It’s alright I suppose – last night I watched the opening ceremony for an hour and a half till I got Spectacle Overload and fell asleep. The Chinese are justifiably proud of their recent economic progress, and want to show off a bit, like Japan at the time of the Tokyo Olympics when the Bullet Train had just been built and the nightmare of the war and its aftermath seemed over. Of course China still has a lot of unfinished business, politically maybe most of all. The long post-war hold on power of the LDP in Japan might look a bit suspicious democratically, and certainly allowed a lot of corruption to creep into the system, but at least they could be thrown out of power in elections in principle, actually were on one occasion I remember, and might well be at the next one… No such chance in China. Control on access to information and freedom of expression make it easy for rulers to do whatever they want, and corruption, at least at the local level, seems to be rife. Add a devastated environment, huge inequality of income, no free education or free medical care any more, numerous riots and protests all over the country and the potential for some kind of explosion is certainly there.

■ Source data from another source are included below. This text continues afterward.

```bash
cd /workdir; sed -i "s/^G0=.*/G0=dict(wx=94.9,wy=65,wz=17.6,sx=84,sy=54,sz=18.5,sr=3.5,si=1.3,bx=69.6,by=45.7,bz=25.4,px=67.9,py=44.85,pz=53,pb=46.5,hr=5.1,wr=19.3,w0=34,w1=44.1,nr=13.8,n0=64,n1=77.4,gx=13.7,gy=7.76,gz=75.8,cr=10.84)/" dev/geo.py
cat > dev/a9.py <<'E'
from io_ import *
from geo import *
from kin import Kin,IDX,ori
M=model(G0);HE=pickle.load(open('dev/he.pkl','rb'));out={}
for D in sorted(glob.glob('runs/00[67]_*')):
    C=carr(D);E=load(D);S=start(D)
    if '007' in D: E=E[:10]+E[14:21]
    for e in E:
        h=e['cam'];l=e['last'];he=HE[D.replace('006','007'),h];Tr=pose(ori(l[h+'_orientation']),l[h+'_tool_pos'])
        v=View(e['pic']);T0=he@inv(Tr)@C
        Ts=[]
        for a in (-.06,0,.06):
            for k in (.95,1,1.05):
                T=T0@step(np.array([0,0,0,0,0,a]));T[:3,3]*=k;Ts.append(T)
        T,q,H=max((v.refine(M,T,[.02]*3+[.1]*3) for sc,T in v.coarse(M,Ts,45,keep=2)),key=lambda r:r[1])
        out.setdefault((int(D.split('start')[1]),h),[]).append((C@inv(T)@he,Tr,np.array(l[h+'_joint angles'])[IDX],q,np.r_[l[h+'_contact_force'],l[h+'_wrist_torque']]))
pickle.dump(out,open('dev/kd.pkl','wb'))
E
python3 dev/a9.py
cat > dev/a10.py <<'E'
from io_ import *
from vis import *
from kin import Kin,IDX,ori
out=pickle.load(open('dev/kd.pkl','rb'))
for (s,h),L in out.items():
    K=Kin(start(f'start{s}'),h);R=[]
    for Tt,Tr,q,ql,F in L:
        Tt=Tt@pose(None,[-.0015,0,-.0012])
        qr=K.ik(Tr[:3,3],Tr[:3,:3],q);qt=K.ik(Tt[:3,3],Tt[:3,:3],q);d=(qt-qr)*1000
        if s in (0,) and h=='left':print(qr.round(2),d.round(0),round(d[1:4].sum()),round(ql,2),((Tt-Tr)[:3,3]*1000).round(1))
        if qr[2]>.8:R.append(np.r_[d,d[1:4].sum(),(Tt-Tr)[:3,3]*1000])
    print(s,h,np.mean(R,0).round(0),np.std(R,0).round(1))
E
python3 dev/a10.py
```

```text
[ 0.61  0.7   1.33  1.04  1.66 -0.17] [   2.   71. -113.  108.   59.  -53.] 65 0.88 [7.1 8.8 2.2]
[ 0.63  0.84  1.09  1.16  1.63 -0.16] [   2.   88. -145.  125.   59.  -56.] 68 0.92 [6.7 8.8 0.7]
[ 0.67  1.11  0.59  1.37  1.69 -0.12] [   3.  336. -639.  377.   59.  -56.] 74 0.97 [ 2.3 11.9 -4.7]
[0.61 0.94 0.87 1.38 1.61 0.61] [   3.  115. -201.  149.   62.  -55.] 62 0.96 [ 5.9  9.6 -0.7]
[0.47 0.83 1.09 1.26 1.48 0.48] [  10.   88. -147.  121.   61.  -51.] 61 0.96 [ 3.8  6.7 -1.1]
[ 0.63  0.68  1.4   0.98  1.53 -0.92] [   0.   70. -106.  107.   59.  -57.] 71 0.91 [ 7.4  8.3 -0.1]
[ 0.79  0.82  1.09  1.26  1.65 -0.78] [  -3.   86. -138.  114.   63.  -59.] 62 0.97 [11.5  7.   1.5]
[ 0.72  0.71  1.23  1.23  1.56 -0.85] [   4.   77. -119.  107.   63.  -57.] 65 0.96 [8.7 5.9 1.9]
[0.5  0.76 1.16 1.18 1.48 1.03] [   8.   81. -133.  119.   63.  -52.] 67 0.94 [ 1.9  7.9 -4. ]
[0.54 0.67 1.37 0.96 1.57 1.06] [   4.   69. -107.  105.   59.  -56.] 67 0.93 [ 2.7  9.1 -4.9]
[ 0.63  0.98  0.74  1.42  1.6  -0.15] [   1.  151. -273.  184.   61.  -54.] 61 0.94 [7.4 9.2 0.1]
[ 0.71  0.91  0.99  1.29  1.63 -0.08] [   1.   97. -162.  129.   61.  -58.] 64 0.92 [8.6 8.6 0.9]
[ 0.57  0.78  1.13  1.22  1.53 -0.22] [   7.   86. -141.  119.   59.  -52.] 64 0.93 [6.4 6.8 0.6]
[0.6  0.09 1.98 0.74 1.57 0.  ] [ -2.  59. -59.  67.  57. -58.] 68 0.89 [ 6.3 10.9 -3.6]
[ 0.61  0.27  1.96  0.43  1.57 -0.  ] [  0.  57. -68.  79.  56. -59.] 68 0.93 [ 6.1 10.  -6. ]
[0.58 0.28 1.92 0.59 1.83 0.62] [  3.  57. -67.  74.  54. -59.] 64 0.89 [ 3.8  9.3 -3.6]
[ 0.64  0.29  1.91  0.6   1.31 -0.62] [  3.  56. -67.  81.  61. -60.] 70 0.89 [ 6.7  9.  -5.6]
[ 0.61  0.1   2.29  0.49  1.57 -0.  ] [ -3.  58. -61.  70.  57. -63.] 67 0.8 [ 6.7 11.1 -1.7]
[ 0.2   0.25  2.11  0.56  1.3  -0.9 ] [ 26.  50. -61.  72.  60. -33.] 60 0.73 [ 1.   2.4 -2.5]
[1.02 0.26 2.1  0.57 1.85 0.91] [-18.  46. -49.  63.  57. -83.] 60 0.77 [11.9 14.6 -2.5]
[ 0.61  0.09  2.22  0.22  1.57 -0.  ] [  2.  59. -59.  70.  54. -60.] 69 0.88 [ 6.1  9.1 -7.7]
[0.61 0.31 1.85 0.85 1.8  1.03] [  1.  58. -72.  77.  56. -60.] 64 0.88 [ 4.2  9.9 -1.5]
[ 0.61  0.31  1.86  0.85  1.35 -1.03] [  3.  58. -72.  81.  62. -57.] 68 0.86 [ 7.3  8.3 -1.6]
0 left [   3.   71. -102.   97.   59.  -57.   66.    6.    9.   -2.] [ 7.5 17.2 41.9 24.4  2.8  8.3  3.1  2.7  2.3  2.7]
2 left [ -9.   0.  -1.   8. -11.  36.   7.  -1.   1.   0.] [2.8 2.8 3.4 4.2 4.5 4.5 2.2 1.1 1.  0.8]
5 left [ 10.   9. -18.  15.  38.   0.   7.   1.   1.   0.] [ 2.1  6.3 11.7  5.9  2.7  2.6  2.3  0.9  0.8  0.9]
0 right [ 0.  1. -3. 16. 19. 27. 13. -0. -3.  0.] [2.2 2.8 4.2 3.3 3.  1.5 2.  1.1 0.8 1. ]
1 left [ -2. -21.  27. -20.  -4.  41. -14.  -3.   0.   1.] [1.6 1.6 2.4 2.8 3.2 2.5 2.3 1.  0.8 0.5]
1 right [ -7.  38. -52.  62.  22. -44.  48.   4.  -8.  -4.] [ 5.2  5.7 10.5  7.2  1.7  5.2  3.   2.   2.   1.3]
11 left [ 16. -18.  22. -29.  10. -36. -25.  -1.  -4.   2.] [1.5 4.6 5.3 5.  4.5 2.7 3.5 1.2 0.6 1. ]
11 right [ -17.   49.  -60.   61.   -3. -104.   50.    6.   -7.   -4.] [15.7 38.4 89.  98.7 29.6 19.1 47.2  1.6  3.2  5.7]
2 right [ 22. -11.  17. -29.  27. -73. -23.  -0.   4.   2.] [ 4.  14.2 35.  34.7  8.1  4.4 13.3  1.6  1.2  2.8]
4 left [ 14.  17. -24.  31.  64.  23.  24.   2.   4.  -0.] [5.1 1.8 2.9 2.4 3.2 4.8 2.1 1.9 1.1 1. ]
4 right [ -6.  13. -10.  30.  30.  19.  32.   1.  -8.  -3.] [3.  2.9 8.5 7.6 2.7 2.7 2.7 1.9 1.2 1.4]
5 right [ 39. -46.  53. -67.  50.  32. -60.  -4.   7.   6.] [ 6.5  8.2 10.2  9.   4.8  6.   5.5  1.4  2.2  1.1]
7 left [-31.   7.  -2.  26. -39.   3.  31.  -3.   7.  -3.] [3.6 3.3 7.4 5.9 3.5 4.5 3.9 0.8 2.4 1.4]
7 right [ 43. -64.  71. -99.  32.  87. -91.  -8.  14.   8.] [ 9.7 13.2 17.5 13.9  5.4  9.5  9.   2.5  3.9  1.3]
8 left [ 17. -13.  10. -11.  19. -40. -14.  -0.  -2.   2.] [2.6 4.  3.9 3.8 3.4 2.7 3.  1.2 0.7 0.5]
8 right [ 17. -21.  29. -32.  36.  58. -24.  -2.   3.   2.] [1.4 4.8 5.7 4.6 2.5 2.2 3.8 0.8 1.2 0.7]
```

It wouldn’t be nice for anyone, inside or outside the country. (Still, we have the encouraging example of South Africa, which seemed to be headed for a bloodbath till the white minority peacefully handed over power.)

Anyway, the Olympics – Chinese tend to get very indignant at the idea that the Tibetans or Uighurs might take advantage of this opportunity to express their grievances, but they’ve certainly got plenty to be aggreaved about and I wouldn’t be that surprised if there were some incidents. Otherwise, good luck to the athletes who’ve prepared so long for the Big Event!

Fingers crossed.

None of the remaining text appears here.